While the exact pace of this shift is hard to gauge, a slower shift wouldn't be the end of the world for Alphabet. Our analysis suggests that other investors are assuming that digital advertising grows to 55-60% of the total advertising market and then growth slows drastically to c.3% per annum. We think this is conservative for a number of reasons. Firstly, the total advertising market has grown at c.5% per annum historically (in-line with nominal GDP growth) and digital is likely to continue growing materially faster than the broader market. Secondly, in an online world where you can only reach customers by paying for their attention via Google, Facebook or ecommerce marketplaces like Amazon, we are likely to see more and more competitive tension for advertising slots as advertisers fight for customers. All considered we believe the market is underestimating Google’s long-term growth runway.

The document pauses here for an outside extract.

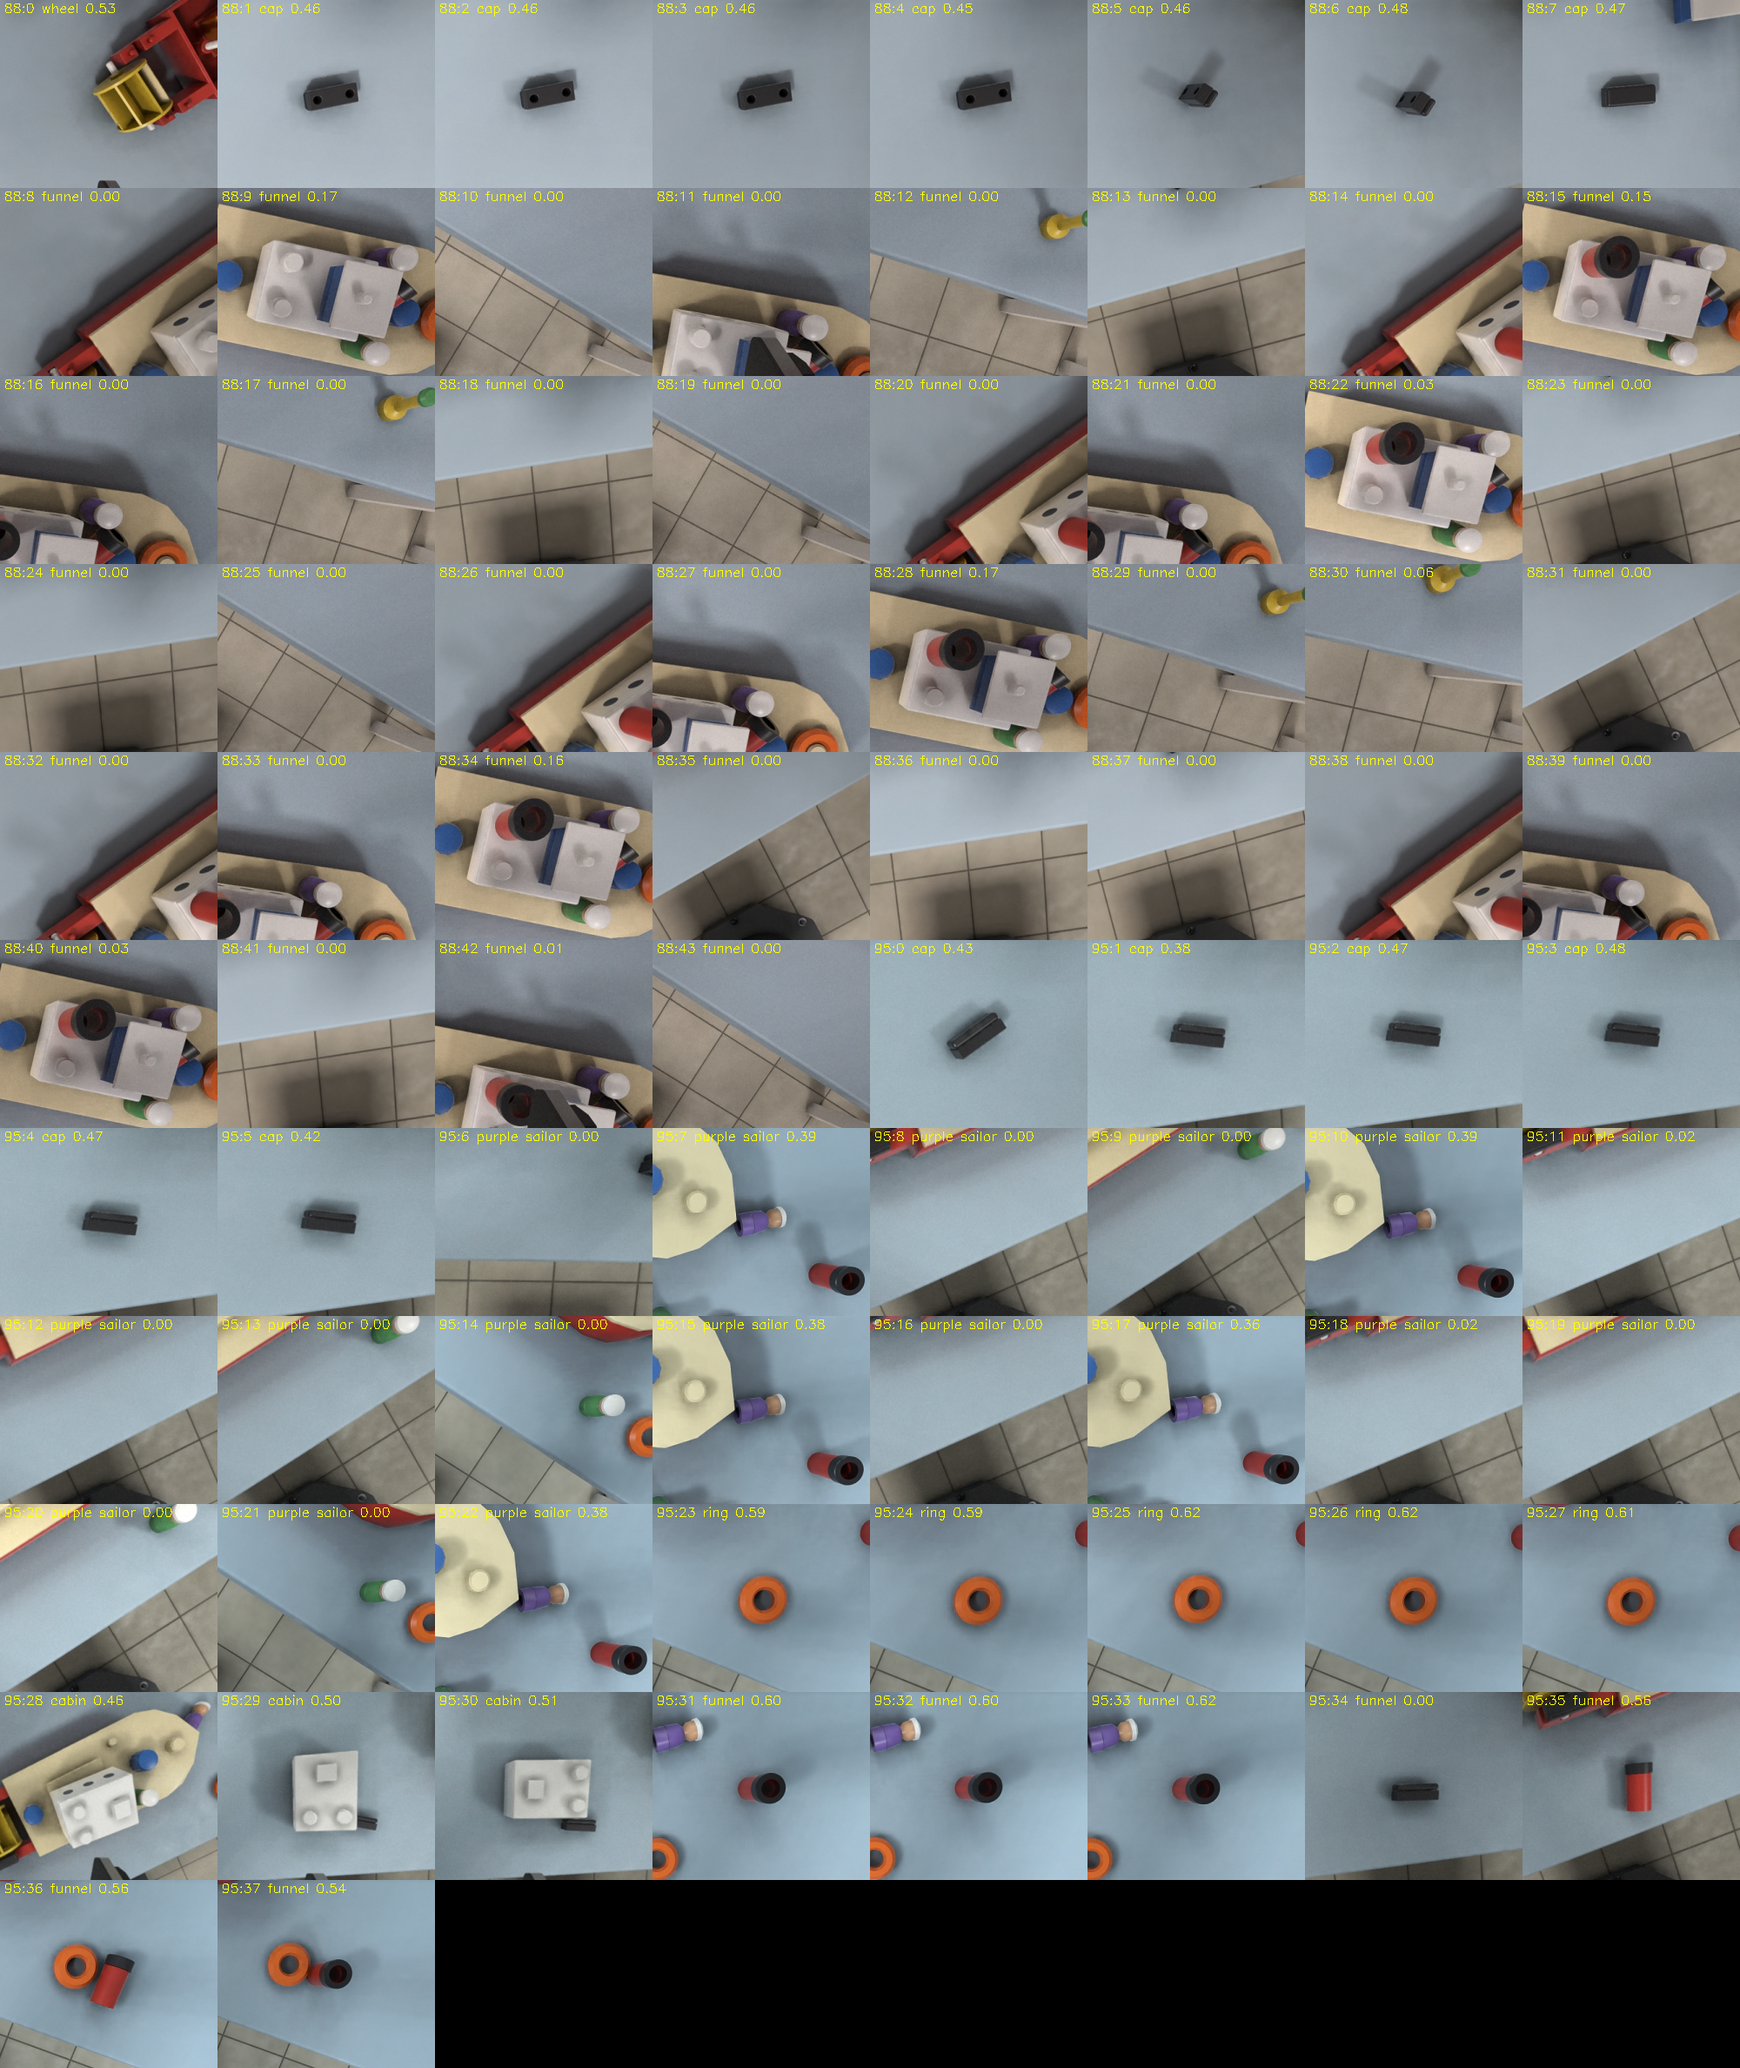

The second part of the investment thesis for Alphabet is that the earnings and profit margin potential of its core business is underappreciated. Alphabet is currently spending money on a number of its ‘other bets’, which are yet to make a profit and are dragging on group earnings. Alphabet’s loss-making Other Bets segment includes projects like driverless cars (Waymo) and connected homes (Nest). They are also still investing in building a cloud services business to compete with Amazon and Microsoft, which is dragging on current profitability.
Adjusting for some of these investments we suspect Alphabet’s underlying earnings would be 10-15% higher. Alphabet also has over $100 billion of cash on its balance sheet and other business that could conservatively be worth $50 billion. Adjusting for these items, we believe that Alphabet is significantly undervalued and its core Google and YouTube businesses trade on an implied PE ratio of 17-18x. This is cheaper than the broader US share market, which trades on a PE ratio of 20x, despite Alphabet growing its revenues three times as fast as the average US company (c.15% pa vs 5% pa). We believe the business is significantly undervalued.
Google and YouTube are materially undervalued (c.17-18x earnings)
when adjusting for the investments they are making in new growth areas
Advertising businesses
Loss-making growth
investments
Our three pillars: Moats, management and underappreciated growth
Making long-term forecasts and trying to identify businesses with under-appreciated growth potential is fraught with difficulty. It should always be done with humility and a healthy dose of scepticism. The difficulty we all have seeing too far into the future reinforces the importance of the first two pillars of our investment approach we discussed in Part 2 and Part 3 of this newsletter series. That is, the importance of a business having a wide economic moat (to keep competition at bay) and a talented and aligned management team. The first two pillars help reduce risk, while underappreciated growth is what drives long term share price outperformance.